Besides, as compared to the aerobic activated sludge process, the anaerobic biological treatment process using UASB has advantages such as:

• Operating energy demand is reduced.

• Excess sludge is minimized, lowering sludge treatment costs;

• Water can be easily separated from generated sludge;

• Low nutritional requirements should result in lower nutritional supplement costs;

• Capable of extracting energy from methane gas;

• Since anaerobic can be restored and usable after a time of inactivity, it is suitable for seasonal service.

The UASB (Up-flow Anaerobic Slugle Blanked) system was created from an anaerobic treatment system for wastewater with high organic pollutant concentrations. Because of all the following benefits, UASB has been studied in detail and widely used in the world in recent years:

• Although this organic decomposition load is heavy, the treatment system requires a limited amount of space.

• Low energy demand as a result of a shortage of oxygen supply.

• Energy-recovery capability.

In conclusion, the decomposition of organic compounds by microorganisms is at the heart of biotechnology wastewater treatment. The methods of biodegradation can be categorized as aerobic, anaerobic, or arbitrary depending on the quality of the air supply.
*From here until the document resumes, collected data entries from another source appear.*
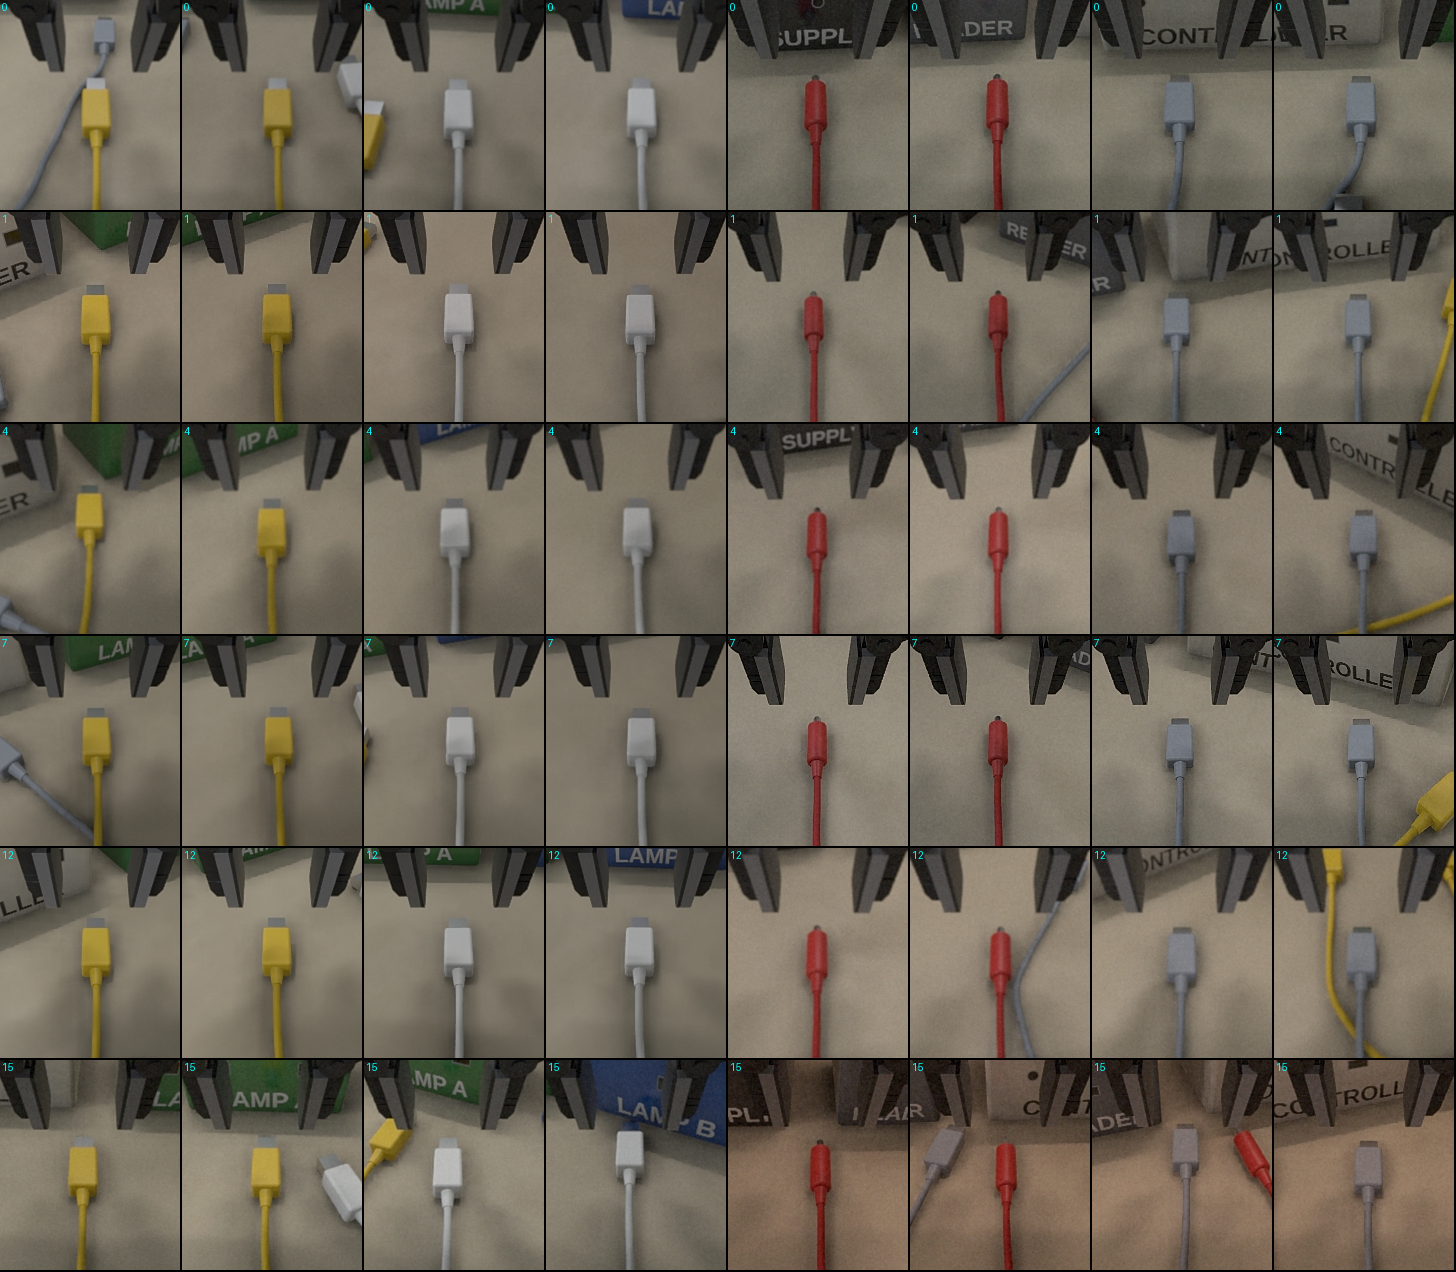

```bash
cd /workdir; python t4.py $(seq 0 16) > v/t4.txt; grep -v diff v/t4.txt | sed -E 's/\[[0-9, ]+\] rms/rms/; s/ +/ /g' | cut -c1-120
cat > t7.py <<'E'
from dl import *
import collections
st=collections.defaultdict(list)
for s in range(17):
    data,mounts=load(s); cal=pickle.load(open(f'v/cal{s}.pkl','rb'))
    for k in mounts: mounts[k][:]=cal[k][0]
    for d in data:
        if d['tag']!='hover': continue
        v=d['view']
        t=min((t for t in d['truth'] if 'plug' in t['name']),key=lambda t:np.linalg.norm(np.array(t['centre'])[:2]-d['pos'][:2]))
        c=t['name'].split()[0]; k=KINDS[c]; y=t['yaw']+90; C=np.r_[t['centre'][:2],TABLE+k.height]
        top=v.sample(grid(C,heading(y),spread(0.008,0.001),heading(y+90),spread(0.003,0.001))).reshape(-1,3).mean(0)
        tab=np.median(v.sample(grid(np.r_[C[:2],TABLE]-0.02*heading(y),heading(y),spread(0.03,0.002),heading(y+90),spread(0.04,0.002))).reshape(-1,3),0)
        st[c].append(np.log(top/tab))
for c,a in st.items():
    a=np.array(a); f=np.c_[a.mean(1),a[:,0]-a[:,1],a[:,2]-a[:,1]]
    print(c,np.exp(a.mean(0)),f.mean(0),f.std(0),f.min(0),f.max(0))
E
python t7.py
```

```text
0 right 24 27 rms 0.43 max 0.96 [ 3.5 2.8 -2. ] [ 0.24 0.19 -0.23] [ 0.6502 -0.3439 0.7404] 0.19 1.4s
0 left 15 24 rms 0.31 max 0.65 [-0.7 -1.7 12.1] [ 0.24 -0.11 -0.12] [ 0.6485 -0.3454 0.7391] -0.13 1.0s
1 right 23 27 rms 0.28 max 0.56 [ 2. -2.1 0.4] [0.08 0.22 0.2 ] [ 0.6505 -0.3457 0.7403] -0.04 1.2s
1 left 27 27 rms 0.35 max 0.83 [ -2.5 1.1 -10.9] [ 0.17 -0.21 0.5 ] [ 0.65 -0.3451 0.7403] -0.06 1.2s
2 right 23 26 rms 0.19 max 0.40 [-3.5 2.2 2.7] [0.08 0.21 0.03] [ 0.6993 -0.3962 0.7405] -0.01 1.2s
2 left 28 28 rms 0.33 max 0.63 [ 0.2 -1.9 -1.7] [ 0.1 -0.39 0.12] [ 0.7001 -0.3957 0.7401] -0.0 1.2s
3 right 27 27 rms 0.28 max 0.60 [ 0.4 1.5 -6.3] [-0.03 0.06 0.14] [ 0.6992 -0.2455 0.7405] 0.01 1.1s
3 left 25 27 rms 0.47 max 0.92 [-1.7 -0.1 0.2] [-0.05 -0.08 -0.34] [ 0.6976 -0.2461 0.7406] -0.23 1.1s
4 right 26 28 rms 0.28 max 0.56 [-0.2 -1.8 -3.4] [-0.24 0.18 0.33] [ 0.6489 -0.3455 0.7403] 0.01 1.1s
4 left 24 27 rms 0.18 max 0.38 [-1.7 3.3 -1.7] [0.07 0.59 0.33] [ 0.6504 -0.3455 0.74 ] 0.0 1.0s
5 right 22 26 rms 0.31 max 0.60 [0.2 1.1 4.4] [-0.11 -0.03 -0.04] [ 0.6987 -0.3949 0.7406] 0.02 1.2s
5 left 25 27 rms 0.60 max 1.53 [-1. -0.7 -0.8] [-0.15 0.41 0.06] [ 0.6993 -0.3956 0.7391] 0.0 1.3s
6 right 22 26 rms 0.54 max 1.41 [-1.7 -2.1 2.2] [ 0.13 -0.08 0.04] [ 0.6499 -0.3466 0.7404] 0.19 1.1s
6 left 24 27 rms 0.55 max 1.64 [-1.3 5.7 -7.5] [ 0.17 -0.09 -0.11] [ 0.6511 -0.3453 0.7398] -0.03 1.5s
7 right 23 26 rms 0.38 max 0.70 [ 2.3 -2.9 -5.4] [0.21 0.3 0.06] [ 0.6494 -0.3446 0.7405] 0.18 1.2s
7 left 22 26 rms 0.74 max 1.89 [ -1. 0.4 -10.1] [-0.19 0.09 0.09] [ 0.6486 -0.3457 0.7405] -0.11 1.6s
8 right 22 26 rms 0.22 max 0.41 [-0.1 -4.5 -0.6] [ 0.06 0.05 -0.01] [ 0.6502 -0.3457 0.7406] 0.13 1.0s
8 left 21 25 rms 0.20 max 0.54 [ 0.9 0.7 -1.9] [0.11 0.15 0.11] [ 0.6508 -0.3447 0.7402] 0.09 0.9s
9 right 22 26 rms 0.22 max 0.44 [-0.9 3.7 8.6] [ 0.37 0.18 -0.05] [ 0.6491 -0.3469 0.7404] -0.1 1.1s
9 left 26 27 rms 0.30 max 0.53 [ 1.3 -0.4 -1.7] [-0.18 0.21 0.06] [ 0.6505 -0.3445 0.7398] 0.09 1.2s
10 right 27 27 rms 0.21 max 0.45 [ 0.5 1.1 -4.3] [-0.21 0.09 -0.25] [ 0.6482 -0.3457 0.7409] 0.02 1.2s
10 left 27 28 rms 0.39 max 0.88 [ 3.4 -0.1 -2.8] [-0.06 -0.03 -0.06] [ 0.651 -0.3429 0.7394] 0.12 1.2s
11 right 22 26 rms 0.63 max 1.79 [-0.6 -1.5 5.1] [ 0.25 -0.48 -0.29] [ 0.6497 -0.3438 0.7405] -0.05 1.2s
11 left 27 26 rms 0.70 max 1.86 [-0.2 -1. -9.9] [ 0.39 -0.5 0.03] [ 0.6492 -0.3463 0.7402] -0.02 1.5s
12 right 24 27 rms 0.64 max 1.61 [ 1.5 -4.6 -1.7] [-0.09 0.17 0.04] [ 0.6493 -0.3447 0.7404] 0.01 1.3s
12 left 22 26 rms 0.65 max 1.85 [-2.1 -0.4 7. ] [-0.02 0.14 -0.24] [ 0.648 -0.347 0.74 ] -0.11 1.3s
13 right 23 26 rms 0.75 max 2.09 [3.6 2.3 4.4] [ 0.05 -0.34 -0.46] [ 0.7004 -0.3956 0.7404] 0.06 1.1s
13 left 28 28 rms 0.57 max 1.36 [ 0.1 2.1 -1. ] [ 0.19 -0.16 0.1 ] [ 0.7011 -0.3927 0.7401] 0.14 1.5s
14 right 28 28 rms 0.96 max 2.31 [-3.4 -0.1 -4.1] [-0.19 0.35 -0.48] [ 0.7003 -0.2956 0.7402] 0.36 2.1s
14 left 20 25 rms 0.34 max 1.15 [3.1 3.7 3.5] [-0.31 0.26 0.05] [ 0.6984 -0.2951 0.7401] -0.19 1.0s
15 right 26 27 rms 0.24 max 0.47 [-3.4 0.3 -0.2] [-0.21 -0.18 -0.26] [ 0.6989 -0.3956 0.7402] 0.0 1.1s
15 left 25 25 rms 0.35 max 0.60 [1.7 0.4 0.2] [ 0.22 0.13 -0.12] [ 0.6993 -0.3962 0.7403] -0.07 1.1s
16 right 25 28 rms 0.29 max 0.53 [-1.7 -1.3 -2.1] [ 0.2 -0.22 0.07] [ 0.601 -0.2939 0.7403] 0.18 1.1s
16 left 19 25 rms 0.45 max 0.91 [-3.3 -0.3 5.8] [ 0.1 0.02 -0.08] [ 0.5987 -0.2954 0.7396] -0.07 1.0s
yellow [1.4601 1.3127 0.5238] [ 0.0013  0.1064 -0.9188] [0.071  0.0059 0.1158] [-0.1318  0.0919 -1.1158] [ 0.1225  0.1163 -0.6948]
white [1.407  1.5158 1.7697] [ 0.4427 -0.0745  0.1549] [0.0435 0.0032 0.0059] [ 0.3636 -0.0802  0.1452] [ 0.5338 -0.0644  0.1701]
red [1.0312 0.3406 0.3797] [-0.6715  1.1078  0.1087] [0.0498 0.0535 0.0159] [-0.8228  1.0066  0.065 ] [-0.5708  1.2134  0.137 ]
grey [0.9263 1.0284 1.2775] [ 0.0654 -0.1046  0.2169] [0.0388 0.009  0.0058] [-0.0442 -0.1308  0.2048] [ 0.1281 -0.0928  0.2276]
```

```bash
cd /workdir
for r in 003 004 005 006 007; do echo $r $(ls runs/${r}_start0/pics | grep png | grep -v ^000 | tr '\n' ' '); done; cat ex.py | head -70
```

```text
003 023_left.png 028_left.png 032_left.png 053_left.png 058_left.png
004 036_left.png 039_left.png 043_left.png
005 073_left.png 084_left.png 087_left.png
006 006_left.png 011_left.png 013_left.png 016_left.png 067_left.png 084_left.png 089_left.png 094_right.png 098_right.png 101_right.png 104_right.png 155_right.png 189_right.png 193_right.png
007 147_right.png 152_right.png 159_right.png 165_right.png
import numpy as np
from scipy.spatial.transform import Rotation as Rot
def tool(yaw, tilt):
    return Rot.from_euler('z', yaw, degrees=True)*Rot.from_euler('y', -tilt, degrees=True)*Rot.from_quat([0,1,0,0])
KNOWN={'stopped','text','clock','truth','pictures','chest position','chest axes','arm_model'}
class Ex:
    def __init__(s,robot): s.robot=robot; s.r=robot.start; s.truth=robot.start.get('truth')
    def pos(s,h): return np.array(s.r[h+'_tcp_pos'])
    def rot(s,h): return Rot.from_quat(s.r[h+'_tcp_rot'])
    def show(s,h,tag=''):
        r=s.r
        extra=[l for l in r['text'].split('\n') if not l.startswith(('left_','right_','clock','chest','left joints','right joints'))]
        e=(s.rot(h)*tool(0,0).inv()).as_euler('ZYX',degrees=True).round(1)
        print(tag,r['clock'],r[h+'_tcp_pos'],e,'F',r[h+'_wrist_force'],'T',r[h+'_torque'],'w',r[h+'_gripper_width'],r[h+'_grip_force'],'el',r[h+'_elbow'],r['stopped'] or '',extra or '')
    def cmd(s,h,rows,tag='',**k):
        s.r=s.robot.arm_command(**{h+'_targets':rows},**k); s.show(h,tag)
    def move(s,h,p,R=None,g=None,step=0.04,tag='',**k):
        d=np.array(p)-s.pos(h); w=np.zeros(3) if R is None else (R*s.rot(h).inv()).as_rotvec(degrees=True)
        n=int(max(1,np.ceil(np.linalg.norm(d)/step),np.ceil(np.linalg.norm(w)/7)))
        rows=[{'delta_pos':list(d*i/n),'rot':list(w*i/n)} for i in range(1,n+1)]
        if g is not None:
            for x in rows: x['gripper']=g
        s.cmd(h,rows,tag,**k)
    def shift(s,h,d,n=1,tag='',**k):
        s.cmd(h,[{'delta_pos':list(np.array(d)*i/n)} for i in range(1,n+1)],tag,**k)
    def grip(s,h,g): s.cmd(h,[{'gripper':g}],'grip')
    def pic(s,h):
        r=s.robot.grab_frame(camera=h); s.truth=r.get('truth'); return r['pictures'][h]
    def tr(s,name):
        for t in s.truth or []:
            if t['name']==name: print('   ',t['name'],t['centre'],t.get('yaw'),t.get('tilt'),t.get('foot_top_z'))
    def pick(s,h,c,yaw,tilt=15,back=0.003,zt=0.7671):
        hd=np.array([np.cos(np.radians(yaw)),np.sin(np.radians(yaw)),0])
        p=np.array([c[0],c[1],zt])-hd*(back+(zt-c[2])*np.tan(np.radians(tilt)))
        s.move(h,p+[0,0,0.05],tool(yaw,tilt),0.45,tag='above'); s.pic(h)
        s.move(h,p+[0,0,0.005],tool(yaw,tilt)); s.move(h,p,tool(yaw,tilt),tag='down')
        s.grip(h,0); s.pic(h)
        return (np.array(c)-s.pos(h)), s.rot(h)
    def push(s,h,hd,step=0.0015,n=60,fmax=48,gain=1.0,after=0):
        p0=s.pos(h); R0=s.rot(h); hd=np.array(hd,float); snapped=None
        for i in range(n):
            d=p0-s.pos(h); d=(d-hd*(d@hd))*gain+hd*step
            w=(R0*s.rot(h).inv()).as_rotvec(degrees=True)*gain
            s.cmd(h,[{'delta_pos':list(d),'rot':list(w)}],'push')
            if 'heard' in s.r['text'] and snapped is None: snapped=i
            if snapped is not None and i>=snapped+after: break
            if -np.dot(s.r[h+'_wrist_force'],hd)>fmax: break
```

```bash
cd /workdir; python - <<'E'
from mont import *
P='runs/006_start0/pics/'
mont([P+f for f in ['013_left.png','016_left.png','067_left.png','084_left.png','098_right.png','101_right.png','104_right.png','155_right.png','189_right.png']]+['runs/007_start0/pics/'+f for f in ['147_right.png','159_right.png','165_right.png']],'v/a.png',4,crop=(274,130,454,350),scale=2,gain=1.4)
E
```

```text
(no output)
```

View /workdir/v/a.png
To achieve a high biodegradation efficiency of organic contaminants, essential nutrients such as nitrogen, phosphorus, and probably some rare elements must be added. Because of the low operational and maintenance costs, biological treatment is used in a wide range of situations.

Posted by Stephen Nguyen

May 4th, 2021

Author: All information collected from many internet sources.